Kolchosstraße 4 klingt nicht unbedingt nach Kunst und Kultur. Eher nach Kuhstall und Kartoffelernte. Aber damit ist man gleich doppelt auf der falschen Fährte. Denn wo vielleicht einmal Landwirtschaft betrieben worden sein mag, haben sich längst vierzehngeschossige Wohnblocks breitgemacht. Und wo es bisher nicht viel zu sehen gab, da sind vor wenigen Monaten gleich reihenweise Wandbilder entstanden. Mit dem Streetart-Festival „Urban Morphogenesis“ ist nun auch in einem typischen sowjetisch-russischen Mikrorajon östlich von Moskau angekommen, wie Kunst noch sein kann: nicht hinter Glas und gegen Eintritt zu besichtigen, sondern Alltag vor der eigenen Haustür.
Im Verlaufe mehrerer Wochen kam Farbe in ein Viertel von Schelesnodoroschny, einen Bezirk der Moskauer Vorstadt Balaschicha, und Leben in die Fassaden von 37 Häusern.
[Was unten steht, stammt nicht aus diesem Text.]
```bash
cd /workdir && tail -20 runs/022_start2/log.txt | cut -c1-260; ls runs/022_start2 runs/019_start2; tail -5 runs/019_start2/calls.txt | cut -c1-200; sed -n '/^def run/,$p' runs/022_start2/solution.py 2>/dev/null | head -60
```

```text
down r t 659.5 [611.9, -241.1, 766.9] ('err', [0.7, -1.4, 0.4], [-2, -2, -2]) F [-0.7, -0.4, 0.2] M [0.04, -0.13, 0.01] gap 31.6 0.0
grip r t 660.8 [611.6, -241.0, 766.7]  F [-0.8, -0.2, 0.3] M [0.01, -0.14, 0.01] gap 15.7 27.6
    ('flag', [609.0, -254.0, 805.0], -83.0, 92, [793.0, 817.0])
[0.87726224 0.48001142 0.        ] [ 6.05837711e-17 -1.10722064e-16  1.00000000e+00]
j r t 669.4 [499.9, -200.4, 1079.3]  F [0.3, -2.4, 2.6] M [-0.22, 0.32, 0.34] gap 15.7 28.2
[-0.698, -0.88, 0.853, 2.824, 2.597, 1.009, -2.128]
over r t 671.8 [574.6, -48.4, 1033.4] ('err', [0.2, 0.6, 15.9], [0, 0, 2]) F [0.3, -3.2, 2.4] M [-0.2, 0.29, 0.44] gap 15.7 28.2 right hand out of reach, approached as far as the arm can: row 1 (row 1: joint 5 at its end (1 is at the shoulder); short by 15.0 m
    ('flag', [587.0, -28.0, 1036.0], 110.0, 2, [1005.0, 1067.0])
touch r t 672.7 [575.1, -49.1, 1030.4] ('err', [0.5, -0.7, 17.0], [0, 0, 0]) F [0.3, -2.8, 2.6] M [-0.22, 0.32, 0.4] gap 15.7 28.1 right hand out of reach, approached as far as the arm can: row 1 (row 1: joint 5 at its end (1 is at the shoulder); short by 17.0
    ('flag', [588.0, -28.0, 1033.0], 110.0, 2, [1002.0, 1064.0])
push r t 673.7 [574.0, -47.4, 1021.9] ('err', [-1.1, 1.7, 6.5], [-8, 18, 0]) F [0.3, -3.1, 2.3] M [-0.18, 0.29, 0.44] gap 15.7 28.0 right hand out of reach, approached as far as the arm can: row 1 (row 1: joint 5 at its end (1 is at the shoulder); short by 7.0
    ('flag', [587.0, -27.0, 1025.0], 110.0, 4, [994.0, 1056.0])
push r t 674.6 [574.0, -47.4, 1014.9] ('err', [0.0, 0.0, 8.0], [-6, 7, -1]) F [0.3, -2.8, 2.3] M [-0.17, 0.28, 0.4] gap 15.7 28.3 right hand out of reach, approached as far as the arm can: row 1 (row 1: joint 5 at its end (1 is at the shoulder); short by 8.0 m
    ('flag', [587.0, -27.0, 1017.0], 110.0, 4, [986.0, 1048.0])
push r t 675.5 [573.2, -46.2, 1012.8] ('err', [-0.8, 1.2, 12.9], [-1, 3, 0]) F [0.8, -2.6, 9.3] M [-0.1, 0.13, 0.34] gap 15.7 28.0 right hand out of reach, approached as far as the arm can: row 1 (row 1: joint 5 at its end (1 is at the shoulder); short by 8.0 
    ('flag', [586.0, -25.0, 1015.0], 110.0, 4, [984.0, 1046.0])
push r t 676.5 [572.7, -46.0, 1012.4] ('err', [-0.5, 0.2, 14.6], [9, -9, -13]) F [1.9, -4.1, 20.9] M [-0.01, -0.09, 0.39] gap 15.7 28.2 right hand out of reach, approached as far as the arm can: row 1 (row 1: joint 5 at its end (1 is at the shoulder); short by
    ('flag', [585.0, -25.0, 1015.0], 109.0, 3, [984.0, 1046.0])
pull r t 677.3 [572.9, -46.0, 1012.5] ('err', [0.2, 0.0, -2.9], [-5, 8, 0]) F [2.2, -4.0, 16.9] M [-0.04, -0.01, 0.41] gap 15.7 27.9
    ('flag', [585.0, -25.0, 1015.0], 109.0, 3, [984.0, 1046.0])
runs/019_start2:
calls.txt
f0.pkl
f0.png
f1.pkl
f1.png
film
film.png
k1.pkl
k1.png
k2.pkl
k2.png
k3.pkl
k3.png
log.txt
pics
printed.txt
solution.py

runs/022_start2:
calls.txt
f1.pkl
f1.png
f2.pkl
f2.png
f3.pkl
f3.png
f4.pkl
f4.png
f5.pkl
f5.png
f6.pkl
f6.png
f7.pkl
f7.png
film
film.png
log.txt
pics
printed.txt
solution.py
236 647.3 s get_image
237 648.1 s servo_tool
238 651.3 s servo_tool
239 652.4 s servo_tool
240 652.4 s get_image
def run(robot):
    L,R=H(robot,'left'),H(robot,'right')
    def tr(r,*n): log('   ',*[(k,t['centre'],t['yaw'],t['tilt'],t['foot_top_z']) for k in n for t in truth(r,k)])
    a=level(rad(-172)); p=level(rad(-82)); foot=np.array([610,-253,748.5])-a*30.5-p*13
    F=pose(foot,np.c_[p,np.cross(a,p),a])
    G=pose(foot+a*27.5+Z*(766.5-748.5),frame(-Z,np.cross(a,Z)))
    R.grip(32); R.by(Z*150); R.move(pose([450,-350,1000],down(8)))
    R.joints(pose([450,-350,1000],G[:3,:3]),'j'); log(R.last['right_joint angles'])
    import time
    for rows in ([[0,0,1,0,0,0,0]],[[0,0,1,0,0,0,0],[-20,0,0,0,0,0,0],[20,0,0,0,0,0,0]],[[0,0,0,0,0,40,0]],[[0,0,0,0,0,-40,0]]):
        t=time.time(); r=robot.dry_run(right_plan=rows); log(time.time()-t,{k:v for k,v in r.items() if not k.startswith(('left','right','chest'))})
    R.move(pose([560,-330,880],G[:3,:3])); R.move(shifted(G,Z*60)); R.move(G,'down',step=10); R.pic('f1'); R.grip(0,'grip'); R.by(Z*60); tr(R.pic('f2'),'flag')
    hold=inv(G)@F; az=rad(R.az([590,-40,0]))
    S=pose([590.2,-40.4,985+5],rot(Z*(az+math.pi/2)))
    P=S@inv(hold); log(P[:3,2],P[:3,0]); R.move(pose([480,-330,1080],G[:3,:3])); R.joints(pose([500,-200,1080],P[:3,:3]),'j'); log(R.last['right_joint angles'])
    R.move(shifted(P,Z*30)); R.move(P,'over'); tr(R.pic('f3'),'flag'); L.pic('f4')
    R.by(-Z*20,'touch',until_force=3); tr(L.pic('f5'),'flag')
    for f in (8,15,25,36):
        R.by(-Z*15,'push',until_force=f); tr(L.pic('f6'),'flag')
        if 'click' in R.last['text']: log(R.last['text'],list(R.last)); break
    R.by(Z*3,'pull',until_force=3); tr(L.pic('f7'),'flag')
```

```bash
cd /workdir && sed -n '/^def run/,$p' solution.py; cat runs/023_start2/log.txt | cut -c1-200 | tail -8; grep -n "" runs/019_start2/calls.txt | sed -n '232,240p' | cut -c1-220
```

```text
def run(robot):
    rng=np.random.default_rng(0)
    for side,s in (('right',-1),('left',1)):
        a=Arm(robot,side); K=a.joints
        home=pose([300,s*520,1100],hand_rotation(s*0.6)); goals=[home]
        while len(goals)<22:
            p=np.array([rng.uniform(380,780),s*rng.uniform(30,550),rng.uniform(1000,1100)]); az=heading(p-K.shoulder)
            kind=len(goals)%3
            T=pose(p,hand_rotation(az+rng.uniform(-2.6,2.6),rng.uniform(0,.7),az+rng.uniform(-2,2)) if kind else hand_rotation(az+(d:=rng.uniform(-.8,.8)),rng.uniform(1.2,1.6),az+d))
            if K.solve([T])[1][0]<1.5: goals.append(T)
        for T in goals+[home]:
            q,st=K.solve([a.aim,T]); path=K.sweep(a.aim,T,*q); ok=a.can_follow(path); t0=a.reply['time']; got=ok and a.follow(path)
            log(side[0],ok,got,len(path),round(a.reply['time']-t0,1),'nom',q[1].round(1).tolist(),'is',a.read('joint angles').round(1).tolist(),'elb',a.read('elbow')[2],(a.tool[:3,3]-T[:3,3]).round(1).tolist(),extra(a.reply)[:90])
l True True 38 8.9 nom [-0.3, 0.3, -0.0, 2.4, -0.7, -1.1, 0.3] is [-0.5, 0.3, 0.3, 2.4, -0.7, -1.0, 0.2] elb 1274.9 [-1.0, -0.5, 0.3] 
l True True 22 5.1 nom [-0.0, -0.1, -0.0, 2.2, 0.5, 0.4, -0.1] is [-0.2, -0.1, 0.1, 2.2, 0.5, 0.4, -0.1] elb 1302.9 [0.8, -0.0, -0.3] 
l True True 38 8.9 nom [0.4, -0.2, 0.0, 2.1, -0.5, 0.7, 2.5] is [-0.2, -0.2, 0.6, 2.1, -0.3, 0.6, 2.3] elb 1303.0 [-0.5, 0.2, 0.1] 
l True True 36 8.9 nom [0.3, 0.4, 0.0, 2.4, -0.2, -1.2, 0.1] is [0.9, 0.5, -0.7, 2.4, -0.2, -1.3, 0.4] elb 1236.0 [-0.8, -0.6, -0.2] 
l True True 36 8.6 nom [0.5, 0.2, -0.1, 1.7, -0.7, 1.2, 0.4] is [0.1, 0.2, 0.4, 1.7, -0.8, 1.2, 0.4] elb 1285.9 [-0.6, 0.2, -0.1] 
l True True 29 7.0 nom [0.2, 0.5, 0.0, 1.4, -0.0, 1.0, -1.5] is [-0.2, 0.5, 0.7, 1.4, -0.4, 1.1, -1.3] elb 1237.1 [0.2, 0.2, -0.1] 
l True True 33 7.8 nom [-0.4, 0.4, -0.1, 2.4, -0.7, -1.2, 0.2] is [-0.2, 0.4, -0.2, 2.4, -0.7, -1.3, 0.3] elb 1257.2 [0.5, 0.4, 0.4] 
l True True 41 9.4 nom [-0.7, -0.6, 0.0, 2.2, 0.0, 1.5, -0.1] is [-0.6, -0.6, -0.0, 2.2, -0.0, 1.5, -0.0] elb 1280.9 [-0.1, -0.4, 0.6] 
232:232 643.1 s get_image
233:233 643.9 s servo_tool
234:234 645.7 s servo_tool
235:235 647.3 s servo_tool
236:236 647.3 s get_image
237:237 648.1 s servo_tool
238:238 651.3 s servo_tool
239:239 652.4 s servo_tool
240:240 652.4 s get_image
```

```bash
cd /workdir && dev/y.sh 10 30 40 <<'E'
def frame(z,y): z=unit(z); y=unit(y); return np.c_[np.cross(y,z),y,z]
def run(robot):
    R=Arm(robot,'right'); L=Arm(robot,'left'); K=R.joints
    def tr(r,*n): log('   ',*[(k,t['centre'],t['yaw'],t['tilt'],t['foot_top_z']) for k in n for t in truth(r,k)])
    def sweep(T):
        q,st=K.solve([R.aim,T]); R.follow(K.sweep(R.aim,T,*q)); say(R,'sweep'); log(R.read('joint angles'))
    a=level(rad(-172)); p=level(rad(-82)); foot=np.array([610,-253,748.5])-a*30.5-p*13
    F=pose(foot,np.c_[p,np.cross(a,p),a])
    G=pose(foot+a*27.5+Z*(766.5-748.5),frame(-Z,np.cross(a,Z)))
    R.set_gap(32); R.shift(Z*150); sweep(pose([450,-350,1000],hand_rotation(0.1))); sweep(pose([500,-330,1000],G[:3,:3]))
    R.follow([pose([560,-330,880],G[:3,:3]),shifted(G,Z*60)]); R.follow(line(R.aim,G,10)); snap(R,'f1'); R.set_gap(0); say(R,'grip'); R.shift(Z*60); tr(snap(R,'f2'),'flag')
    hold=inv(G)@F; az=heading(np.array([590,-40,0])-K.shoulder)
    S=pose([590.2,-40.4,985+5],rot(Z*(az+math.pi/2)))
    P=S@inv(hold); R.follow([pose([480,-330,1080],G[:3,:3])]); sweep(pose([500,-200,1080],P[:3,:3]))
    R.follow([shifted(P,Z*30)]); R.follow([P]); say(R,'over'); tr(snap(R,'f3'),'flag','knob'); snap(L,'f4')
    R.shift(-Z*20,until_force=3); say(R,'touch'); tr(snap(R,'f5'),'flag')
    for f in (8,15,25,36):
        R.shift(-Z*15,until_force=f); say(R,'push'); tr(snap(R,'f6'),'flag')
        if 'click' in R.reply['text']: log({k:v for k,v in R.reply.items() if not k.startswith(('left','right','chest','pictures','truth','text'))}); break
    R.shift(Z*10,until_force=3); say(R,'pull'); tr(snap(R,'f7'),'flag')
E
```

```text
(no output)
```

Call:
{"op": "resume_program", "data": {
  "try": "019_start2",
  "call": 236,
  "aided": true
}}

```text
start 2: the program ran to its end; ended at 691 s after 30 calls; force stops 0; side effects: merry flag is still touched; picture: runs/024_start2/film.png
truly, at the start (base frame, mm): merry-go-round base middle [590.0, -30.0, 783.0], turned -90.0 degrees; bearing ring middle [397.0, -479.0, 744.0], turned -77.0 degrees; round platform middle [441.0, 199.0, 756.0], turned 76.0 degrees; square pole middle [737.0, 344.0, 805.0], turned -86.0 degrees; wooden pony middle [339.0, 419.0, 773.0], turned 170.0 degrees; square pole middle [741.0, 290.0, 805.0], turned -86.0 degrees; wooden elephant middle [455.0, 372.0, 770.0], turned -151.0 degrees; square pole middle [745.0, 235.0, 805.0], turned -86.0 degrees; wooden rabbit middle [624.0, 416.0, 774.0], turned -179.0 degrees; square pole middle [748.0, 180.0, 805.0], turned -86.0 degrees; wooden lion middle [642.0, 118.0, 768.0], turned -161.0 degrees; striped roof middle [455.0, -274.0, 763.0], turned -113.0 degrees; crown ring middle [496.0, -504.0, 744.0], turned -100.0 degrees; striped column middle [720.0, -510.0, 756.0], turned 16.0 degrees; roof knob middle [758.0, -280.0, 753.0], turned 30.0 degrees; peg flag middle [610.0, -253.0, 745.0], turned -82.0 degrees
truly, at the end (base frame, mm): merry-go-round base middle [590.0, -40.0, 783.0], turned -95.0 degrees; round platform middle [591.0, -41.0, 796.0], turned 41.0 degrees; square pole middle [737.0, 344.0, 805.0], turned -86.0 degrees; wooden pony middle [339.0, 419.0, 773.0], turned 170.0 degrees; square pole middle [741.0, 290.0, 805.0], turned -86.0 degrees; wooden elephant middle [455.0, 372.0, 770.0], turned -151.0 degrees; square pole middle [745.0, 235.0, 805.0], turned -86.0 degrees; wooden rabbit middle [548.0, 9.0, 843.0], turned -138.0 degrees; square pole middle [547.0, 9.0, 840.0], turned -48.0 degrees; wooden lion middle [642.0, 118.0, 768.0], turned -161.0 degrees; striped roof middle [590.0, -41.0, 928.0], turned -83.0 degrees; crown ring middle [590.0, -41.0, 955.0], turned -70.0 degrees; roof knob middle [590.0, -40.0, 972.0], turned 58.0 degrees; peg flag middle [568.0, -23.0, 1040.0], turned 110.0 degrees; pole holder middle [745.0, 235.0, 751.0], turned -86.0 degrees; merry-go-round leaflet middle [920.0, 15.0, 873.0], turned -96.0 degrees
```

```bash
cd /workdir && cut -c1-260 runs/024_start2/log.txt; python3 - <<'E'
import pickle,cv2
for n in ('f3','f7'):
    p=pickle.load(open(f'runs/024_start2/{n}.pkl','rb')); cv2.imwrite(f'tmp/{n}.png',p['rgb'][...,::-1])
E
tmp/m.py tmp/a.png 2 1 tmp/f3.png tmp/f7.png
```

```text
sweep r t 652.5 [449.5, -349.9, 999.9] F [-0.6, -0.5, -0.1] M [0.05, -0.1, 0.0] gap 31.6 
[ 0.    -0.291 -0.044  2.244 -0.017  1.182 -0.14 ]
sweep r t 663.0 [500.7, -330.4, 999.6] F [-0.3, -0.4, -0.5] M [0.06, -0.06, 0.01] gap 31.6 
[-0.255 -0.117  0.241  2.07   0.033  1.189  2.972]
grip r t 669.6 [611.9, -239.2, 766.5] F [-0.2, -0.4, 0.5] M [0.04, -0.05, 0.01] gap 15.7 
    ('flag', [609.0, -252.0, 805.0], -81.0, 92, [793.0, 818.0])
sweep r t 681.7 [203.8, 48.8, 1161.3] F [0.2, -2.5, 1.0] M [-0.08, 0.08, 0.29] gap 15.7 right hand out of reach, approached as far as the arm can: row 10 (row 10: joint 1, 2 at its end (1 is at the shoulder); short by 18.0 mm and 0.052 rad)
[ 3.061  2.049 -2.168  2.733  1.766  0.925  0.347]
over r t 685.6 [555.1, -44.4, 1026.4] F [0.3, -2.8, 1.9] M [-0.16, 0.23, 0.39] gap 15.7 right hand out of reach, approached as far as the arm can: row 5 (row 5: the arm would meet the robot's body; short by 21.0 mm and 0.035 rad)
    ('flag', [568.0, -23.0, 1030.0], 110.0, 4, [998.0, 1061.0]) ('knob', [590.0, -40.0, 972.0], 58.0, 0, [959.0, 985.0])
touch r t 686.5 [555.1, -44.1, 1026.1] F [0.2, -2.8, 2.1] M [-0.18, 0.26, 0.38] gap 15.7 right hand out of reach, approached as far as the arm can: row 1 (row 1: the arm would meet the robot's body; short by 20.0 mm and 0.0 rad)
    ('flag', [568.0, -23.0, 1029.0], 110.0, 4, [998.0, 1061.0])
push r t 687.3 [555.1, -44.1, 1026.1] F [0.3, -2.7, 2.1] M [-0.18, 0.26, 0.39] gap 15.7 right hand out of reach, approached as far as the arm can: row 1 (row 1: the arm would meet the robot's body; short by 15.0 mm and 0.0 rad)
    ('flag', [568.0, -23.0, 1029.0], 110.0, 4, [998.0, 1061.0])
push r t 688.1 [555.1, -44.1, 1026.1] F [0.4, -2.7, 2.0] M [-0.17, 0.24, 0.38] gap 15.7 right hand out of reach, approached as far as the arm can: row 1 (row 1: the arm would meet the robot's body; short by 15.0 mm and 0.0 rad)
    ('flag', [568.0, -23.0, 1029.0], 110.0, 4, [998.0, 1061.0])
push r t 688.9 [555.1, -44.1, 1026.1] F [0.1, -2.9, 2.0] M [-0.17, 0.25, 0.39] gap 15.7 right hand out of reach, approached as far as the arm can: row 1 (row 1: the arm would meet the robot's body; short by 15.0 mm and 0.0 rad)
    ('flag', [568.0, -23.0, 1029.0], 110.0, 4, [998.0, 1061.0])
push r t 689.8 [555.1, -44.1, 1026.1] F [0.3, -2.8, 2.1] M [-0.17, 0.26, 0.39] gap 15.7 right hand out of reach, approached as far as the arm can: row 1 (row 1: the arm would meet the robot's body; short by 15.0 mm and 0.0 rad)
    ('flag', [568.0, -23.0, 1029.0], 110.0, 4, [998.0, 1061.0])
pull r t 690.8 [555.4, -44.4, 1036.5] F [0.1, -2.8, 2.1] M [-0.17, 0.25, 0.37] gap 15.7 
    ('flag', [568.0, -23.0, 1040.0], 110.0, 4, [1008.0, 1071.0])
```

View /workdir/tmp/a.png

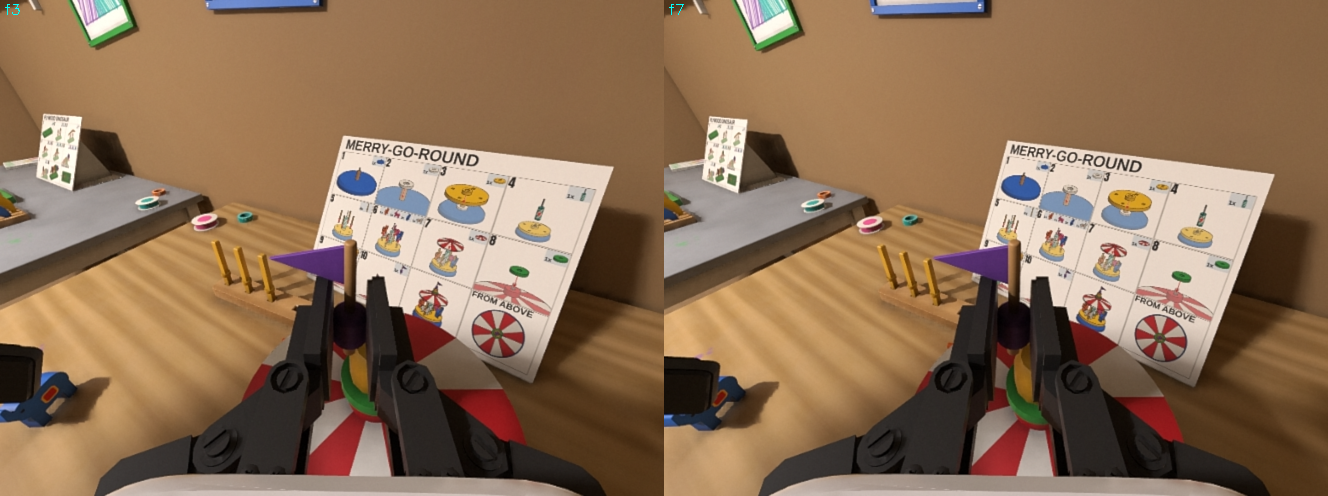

In der Kolchosstraße 4 war es der Italiener Mauro Patta, der ein sogenanntes Mural schuf, das die gesamte Hauswand bedeckt. Nebenan in der Kolchosstraße 8 verwirklichte sich der Mexikaner Farid Rueda, der in seiner Heimat zu den namhaftesten Vertretern seines Faches gehört.
Insgesamt sechs Straßen wurden von 60 Straßenkünstlern aus zehn Ländern in die Arbeit einbezogen. Neben Wohnblocks machten die sich auch über andere Objekte wie zum Beispiel einen Kindergarten her. Stilistisch wie thematisch sind die Wandmalereien ganz verschieden: Es geht auch mal um den Kampf gegen Aids, aber gesellschaftskritische oder gar politische Aussagen sind höchstens in Ansätzen zu erkennen.
Das Festival „Urban Morphogenesis“ wird von staatlichen Stellen maßgeblich mitorganisiert und mitfinanziert. Es tourt seit 2019 durch Russland. Frühere Schauplätze waren unter anderem Tscheljabinsk, Kasan und Nischni Nowogorod.